Life insurance and income protection insurance – what’s the difference?
Get the whats, whys and whens
One’s for when you pass away, the other’s for when you can’t work
These two types of insurance provide cover for quite different circumstances. Let’s look at the basics:
Life cover
Our life insurance pays out a lump sum if you pass away during the policy term or if you’re diagnosed with a terminal illness and not expected to live longer than 12 months.
It’s there to help provide financial support to your loved ones so they can keep on paying the bills and continue to live how they always have. It could help them pay for the funeral, pay off the mortgage, clear any debts, cover childcare and education costs, or just cover general living expenses.
You choose how long your policy lasts. Once it's finished, your cover will stop and we won't pay out if you die. The policy will also end if a successful claim is made on it or if you stop paying your premiums. The policy has no cash-in value at any time.
Income protection insurance
Income protection insurance gives you a monthly sum if you can’t work because of illness or injury. Depending on the policy you choose and whether your claim’s successful, you’d receive payments until: you’re fit to return to work, for a set amount of time, or until the end of the policy term.
This policy is designed to cover some of your lost earnings, helping you maintain your monthly outgoings and carry on living your normal life as much as possible. And, like life insurance, it’s a financial safety net for the other people who rely on your salary too.
If you stop paying you premiums your cover will stop, and the policy has no cash-in value at any time.
We offer two kinds of cover for life insurance
Those are level cover and decreasing cover. The cover you'd choose depends on your particular needs, if the lump sum is to help pay off a mortgage or other financial commitment, or if you're looking to leave a sum for your family to support living costs.
Level cover
With level cover you choose how much cover you want and how long you want to be covered for. You then pay the same monthly premium for the length of the policy.

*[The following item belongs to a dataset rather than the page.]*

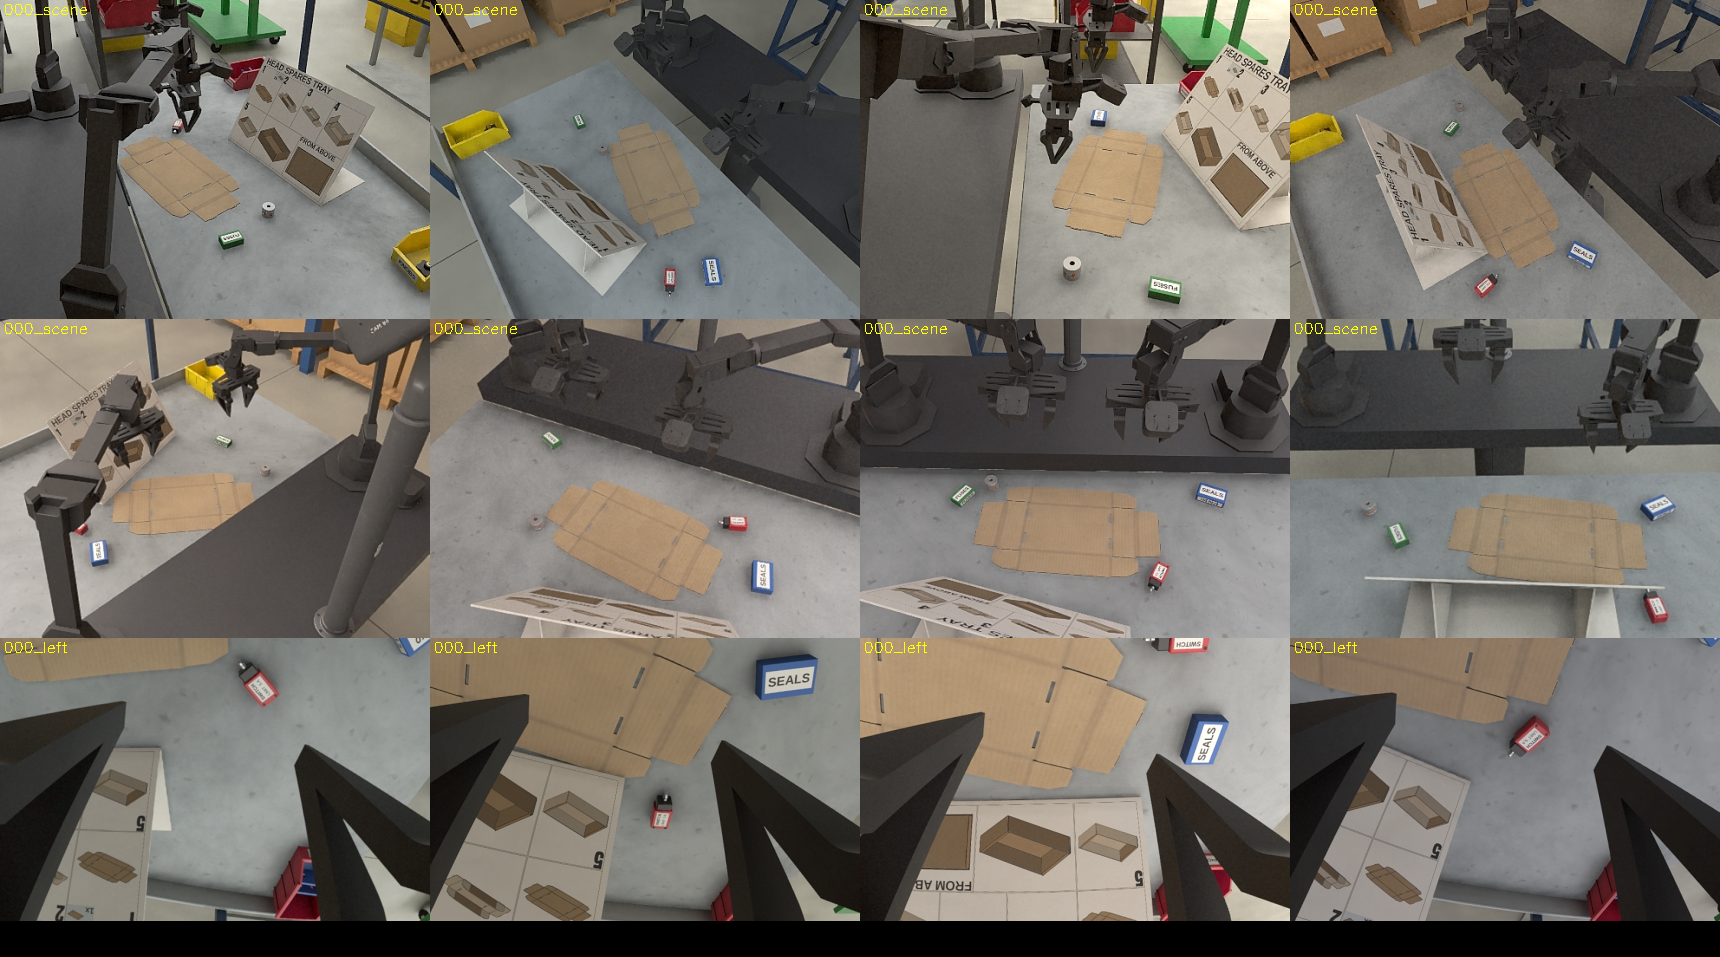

If the worst happens during the policy term and a successful claim is made, the policy will pay out a lump sum.
You may choose level cover to help your loved ones continue to live how they always have. The lump sum they receive could replace your lost salary or help to cover everyday costs. It could keep up monthly mortgage payments, or even pay off an interest-only mortgage, or pay for expenses such as a child’s university fees.
It’s worth bearing in mind that because your monthly payments stay the same, the cover amount won’t go up as living costs rise. You can choose to protect your cover from the effects of inflation, so that the lump sum won’t be worth less in the future, but this may mean a rise in your monthly premiums.
If you choose to protect your policy against the effects of inflation, the maximum annual increase would be 15% to your premium and 10% to your cover Footnote [1].
Decreasing cover
With this type of policy, the cover amount you have goes down over the length of the term – but the monthly amount you pay stays the same. Because the cover amount goes down in value over time, decreasing cover tends to cost less than level cover.
You may choose decreasing cover to help your loved ones pay off a repayment mortgage or a long-term loan. Because of this decreasing cover is also sometimes known as mortgage protection insurance. The value of what you’re paying off gradually decreases over time, and so does the cover.
Here’s when income protection is paid and the factors that affect it
Income protection policies pay out a tax-free monthly benefit, which you select when taking out the policy.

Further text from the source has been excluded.